Sesampainya di tempat yang dituju, Angeline dan Velyn masuk ke sebuah toko yang menjual baju-baju bekas. Angeline mengeluarkan salah satu bajunya.
Penjual tersebut mematut-matut pakaian yang diperlihatkan oleh Angeline sambil mengangguk.
“Oke, 15ribu.” katanya.
“Bang ini nggak salah, baju 2juta ditawar 15ribu?” tanya Angeline.
“Kalau nggak mau juga saya nggak maksa, Neng.” kata Abang Penjual.
Angeline mendesah kecewa. Dirinya benar-benar terkejut mendapati angka yang berikan oleh penjual baju untuk pakaiannya yang mahal.
“Naikin deh, Bang. 100ribu ya?” kata Angeline.
“Neng, orang juga bakalan nyari yang baru kali kalo harganya di atas itu. Udah gini aja, saya naikin 17ribu.

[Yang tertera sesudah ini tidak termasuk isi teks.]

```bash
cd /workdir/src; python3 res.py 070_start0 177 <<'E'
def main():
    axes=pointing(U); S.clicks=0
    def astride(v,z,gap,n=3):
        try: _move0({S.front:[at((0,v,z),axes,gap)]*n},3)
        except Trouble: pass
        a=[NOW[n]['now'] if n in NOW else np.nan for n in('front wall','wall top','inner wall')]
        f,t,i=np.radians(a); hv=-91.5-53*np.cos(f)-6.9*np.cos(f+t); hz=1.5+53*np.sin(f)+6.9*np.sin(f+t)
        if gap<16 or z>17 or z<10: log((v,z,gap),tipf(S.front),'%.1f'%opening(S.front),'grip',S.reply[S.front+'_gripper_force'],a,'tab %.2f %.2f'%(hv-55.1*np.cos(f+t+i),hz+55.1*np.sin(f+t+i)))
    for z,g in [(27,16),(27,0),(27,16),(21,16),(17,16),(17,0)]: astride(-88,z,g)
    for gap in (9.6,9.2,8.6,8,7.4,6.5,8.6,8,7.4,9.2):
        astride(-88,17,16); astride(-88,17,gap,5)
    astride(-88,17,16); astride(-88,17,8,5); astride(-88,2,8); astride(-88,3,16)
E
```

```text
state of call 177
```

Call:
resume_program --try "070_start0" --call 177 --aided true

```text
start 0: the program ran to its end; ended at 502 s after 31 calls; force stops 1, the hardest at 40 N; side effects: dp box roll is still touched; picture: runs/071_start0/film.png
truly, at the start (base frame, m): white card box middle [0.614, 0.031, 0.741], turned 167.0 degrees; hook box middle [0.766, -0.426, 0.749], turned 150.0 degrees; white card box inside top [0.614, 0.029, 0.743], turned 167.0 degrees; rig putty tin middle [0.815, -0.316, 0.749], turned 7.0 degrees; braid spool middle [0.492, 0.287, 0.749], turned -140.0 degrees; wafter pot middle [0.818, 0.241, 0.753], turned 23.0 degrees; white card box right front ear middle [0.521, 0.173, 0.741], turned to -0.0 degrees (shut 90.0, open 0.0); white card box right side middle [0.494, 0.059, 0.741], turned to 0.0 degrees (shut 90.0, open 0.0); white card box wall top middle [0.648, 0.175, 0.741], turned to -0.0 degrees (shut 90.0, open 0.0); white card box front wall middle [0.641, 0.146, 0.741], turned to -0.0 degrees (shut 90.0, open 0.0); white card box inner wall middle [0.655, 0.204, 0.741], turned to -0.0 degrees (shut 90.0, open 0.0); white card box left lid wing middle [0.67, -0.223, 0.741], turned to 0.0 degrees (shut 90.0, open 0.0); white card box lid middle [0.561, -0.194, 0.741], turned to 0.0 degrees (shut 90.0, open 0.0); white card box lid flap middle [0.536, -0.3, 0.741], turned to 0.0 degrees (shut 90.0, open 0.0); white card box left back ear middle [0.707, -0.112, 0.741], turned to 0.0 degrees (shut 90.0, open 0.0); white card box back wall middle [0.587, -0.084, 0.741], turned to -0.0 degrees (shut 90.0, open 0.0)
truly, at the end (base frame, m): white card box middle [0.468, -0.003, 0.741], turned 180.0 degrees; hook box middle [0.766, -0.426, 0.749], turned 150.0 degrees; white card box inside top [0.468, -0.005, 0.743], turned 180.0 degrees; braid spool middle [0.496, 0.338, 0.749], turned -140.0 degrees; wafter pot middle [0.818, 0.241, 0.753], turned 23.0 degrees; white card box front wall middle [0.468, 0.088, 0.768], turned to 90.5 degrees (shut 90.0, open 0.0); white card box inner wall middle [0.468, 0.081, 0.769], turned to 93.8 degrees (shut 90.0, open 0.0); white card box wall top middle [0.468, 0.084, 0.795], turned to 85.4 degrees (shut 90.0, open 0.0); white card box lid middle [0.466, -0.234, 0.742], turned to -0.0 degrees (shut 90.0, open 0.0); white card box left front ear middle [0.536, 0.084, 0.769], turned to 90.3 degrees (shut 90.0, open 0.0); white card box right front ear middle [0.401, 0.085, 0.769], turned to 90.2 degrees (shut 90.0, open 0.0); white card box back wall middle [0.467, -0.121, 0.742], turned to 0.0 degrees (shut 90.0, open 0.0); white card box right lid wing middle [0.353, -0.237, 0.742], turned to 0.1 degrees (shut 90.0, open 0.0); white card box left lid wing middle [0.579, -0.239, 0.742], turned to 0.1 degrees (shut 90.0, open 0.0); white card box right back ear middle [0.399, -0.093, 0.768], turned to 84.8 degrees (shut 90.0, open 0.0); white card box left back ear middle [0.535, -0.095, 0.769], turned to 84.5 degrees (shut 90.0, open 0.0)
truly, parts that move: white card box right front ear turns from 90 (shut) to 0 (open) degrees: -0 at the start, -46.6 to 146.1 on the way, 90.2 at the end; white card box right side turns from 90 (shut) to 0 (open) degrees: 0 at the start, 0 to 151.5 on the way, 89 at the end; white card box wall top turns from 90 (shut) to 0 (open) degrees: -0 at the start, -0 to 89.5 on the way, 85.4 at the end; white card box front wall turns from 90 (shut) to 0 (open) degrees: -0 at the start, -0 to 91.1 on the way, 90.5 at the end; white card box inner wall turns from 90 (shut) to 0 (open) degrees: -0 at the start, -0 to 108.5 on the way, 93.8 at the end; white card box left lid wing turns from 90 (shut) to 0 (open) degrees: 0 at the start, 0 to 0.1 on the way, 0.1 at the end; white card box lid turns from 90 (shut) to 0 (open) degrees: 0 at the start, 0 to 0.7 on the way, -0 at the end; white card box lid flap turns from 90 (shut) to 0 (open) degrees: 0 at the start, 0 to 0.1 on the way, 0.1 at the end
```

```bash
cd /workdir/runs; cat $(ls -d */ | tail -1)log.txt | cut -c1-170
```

Kalau mau silakan kalau gak mau yaudah cari toko lain aja, yang lain mana mau Neng, mereka bakalan nawar paling tinggi 10rb.” kata Abang Penjual.
Angeline pun tidak memiliki pilihan lain.
Angeline pun mengeluarkan semua pakaian dan dengan harga yang berbeda-beda tiap bajunya, akhirnya angeline mendapatkan 100rb untuk semuanya. Lagi-lagi Angeline tidak bisa protes.
Setelah menjual pakaian tersebut Angeline dan Velyn langsung berjalan dengan lunglai. Mereka merasa lelah dan juga merasa sedih dengan harga yang ditawarkan oleh penjual tadi, namun apalah bisa di kata. Mereka tentu membutuhkan uang.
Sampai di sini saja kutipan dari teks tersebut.